А стоит ли рок славы? Стоит ли возрождение смерти? Не обманет ли будущее? Всем смыслом своего творчества Вергилий отвечал: стоит. Он был человеком, который пережил конец света и написал IV эклогу: он верил в будущее. Иное дело — его читатели: они относились и этому по-разному. Были эпохи, верившие в будущее и отрекавшиеся от прошлого, и для них героем «Энеиды» был Эней; были эпохи, предпочитавшие верить в настоящее и жалеть о прошлом, и для них героем «Энеиды» была Дидона, о которой сочинялись трогательные драмы и оперы. Вергилий тоже жалел свою Дидону, и жалел горячо, — но так, как зоркий жалеет близорукого. Его героем был не тот, кто утверждает свою личность, а тот, кто растворяет ее в круговороте природы и в прямоте судьбы. О таких он мог сказать, как сказал о своих крестьянах: они счастливы, хоть и не знают своего счастья. Сливая свою волю с судьбой, человек уподобляется не менее чем самому Юпитеру, который в решающий момент отрекается от всякого действия: «рок дорогу найдет» (X, 113). Безликий, сам себя обезличивающий Эней кажется зияющей пустотой в ряду пластических образов античного эпоса, — но это пустота силового поля. Людей XIX века она удивляла, люди XX века научились ее ценить.
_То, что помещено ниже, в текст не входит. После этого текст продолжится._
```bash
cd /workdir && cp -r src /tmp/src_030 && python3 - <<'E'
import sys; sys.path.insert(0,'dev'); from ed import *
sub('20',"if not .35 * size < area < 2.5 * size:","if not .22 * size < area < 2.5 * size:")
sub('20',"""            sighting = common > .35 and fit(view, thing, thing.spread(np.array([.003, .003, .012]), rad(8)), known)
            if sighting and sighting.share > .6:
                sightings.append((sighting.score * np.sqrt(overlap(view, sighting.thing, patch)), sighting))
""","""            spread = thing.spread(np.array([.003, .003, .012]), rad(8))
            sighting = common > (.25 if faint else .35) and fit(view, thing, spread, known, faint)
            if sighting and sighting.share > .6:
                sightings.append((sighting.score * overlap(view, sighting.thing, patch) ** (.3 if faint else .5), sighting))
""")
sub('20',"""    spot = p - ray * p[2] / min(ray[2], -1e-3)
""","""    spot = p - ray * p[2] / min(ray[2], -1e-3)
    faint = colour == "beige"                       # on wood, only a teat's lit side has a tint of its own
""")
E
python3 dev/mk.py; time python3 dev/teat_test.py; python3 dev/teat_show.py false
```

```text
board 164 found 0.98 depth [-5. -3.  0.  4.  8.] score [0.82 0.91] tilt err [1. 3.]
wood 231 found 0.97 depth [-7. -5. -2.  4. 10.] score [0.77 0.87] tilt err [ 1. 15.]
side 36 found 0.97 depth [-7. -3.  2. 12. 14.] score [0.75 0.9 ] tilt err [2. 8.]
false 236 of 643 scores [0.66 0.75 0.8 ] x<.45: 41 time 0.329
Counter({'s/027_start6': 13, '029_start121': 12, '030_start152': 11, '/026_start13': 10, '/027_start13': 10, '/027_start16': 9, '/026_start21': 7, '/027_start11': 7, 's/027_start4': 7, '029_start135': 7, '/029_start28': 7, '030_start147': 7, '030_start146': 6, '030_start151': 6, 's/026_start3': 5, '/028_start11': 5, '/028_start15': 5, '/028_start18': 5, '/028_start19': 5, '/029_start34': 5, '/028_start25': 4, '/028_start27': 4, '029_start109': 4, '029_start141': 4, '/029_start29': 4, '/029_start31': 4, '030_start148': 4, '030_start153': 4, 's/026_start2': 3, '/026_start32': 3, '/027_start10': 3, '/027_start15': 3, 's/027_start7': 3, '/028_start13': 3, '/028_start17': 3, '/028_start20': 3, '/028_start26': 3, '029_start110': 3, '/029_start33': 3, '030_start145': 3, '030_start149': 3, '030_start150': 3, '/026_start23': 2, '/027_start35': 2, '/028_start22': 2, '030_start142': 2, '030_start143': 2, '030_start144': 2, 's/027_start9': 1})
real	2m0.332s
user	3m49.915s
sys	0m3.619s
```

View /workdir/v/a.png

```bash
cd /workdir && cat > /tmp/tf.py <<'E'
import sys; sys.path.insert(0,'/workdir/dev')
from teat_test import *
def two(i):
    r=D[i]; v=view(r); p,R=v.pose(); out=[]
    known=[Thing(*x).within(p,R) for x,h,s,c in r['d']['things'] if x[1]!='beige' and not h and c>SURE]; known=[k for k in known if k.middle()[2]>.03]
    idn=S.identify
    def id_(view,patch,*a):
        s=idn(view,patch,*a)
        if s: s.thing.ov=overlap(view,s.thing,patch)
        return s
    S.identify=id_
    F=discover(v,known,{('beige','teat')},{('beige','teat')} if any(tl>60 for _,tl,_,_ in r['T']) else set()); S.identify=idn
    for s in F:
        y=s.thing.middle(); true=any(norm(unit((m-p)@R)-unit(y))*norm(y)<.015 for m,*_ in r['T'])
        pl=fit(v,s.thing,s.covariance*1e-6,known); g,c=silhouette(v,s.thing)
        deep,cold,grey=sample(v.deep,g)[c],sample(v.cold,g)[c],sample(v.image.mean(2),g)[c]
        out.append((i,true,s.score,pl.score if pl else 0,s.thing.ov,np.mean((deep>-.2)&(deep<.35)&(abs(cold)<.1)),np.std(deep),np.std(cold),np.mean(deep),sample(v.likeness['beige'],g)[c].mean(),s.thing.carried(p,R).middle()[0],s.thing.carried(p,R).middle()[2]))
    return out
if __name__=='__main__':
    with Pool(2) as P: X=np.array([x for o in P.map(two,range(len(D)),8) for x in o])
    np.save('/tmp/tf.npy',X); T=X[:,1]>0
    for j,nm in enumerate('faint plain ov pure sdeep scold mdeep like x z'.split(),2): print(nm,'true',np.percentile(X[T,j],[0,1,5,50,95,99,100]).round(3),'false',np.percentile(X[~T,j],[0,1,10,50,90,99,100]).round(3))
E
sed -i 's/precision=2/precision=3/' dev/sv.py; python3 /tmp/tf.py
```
Не так ли сам Вергилий от произведения к произведению растворял себя в той судьбе, которая оказалась его уделом, — в поэзии? От полу-лирических «Буколик» он шел к дидактическим «Георгикам» и затем к мифологическому эпосу «Энеиды». В «Буколиках» читателю всех веков мерещился образ самого поэта; в «Георгиках» слышался его голос; в «Энеиде» поэта нет — он растворился в языке и мифе. Начиная это введение в поэзию Вергилия, мы видели высокого, смуглого и застенчивого человека, упорно, вдумчиво и неудовлетворенно трудящегося над стихами. Теперь мы можем забыть этого человека: перед нами — его стихи.